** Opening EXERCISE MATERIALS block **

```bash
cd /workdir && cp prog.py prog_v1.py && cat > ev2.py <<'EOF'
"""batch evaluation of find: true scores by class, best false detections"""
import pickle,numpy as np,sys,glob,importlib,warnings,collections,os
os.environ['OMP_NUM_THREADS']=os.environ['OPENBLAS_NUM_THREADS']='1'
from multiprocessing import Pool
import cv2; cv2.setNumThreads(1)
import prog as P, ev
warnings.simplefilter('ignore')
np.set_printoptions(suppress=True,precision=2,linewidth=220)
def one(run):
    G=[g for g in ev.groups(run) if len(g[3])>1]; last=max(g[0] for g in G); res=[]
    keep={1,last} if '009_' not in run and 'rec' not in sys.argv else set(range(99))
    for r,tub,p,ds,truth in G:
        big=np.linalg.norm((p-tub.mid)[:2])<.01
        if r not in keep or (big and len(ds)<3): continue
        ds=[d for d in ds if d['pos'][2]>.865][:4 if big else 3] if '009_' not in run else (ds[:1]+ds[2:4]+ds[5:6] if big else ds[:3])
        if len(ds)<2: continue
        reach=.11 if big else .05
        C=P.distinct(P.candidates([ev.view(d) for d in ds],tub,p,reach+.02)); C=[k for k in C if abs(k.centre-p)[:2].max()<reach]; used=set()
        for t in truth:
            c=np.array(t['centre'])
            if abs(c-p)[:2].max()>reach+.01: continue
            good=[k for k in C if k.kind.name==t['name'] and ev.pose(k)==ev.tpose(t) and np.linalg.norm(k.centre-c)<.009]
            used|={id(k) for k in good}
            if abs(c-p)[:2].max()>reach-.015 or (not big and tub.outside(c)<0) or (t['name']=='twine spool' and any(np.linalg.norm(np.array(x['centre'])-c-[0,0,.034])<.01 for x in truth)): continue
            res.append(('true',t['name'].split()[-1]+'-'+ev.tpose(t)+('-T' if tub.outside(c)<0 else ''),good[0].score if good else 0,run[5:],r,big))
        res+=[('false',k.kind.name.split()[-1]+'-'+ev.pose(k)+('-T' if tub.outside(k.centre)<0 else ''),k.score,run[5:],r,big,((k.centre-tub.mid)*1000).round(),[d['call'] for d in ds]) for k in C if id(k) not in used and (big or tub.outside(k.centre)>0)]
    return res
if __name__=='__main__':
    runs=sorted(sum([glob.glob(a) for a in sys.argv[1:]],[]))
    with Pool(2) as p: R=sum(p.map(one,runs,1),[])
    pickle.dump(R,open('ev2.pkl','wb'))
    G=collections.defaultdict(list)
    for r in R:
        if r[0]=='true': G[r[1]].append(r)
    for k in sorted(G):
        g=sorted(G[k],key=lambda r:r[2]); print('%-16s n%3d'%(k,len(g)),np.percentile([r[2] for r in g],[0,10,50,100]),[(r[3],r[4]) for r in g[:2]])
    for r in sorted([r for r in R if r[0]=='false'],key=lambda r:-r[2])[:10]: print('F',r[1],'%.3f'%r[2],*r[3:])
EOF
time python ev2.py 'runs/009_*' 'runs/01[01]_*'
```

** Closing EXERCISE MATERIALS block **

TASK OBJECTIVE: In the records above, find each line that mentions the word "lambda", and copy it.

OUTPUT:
        g=sorted(G[k],key=lambda r:r[2]); print('%-16s n%3d'%(k,len(g)),np.percentile([r[2] for r in g],[0,10,50,100]),[(r[3],r[4]) for r in g[:2]])
    for r in sorted([r for r in R if r[0]=='false'],key=lambda r:-r[2])[:10]: print('F',r[1],'%.3f'%r[2],*r[3:])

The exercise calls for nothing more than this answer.